Setting aside our misgivings at these overly generous policy settings, this all seems to continue to favour business assets.
A lot of good news must now be priced in, however, and there is some distinctly fanciful thinking at large. In the digital realm, for example, the echoes with late 1999/early 2000 are hard to ignore.

New technology is exciting and enriching. But just as the winners from the internet’s profound impact were not those that were most vocally championed, so the impact of digital currencies and ‘tokenisation’ may not be what today’s promoters predict.

Back in 2000, those who ‘got it’ said the internet had abolished scarcity. Now, we’re told the only scarce asset is one provided online.

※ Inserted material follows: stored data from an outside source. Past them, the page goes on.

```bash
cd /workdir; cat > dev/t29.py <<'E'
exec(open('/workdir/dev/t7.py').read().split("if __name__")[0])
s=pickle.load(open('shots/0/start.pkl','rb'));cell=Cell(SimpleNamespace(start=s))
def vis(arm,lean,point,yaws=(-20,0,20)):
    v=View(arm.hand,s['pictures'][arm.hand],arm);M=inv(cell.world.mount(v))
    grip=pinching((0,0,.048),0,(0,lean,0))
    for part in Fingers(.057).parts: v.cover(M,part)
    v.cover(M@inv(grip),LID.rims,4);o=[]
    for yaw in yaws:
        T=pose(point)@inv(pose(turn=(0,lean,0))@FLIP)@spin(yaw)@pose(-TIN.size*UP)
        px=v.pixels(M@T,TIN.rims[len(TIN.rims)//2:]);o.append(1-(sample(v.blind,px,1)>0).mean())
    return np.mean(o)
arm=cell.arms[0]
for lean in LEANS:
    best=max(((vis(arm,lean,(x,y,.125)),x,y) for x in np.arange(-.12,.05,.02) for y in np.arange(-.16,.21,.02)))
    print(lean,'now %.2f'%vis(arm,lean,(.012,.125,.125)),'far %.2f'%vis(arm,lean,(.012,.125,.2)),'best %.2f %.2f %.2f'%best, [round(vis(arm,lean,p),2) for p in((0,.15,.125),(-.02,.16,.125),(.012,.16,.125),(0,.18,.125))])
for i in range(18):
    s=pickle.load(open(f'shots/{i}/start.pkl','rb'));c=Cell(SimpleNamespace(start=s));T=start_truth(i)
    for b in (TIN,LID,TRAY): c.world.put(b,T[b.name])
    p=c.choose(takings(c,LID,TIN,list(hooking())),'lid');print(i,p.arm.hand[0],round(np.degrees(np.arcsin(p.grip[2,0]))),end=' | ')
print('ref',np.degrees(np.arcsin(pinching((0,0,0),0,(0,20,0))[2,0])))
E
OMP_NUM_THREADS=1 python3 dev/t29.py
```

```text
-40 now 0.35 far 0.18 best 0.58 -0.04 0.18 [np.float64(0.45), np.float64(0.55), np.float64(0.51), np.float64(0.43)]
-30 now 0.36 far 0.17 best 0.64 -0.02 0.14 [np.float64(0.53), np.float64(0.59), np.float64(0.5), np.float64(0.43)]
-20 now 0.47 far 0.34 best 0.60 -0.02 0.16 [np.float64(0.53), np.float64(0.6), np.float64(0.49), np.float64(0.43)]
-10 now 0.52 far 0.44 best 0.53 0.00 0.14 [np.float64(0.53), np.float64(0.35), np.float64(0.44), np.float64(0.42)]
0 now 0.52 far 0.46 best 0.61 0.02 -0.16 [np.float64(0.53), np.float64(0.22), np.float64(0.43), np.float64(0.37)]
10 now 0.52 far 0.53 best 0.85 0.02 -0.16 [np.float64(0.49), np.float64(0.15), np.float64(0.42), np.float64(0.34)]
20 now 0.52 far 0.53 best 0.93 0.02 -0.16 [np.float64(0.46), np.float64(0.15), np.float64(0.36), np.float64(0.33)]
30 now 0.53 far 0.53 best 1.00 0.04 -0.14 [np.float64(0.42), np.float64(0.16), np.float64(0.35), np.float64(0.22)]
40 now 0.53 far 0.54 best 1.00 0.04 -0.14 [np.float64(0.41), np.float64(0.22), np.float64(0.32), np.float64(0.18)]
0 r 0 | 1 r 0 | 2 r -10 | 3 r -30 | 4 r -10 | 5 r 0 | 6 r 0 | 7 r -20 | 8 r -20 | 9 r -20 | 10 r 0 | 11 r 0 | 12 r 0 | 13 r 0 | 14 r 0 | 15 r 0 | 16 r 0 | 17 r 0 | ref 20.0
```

But scarcity is no guarantee of value, or of monetary usefulness, particularly when expensively over-engineered in environmentally damaging ways. Nor does it necessarily offer an inflation hedge.

Digital coins are more divisible than Twain’s £1,000,000 banknote. But illiquid as it was, his note was valuable collateral because there were many more pounds outside it than locked up within it. If today’s big coins are mostly held by a handful of people, what practical use can they be to everybody else?

Some of the digital exuberance must have leaked into stocks. However, while overall equity valuations are full, they are still not outlandish. With profitability rebounding faster than most expected, stocks’ run is based largely on substance, not froth.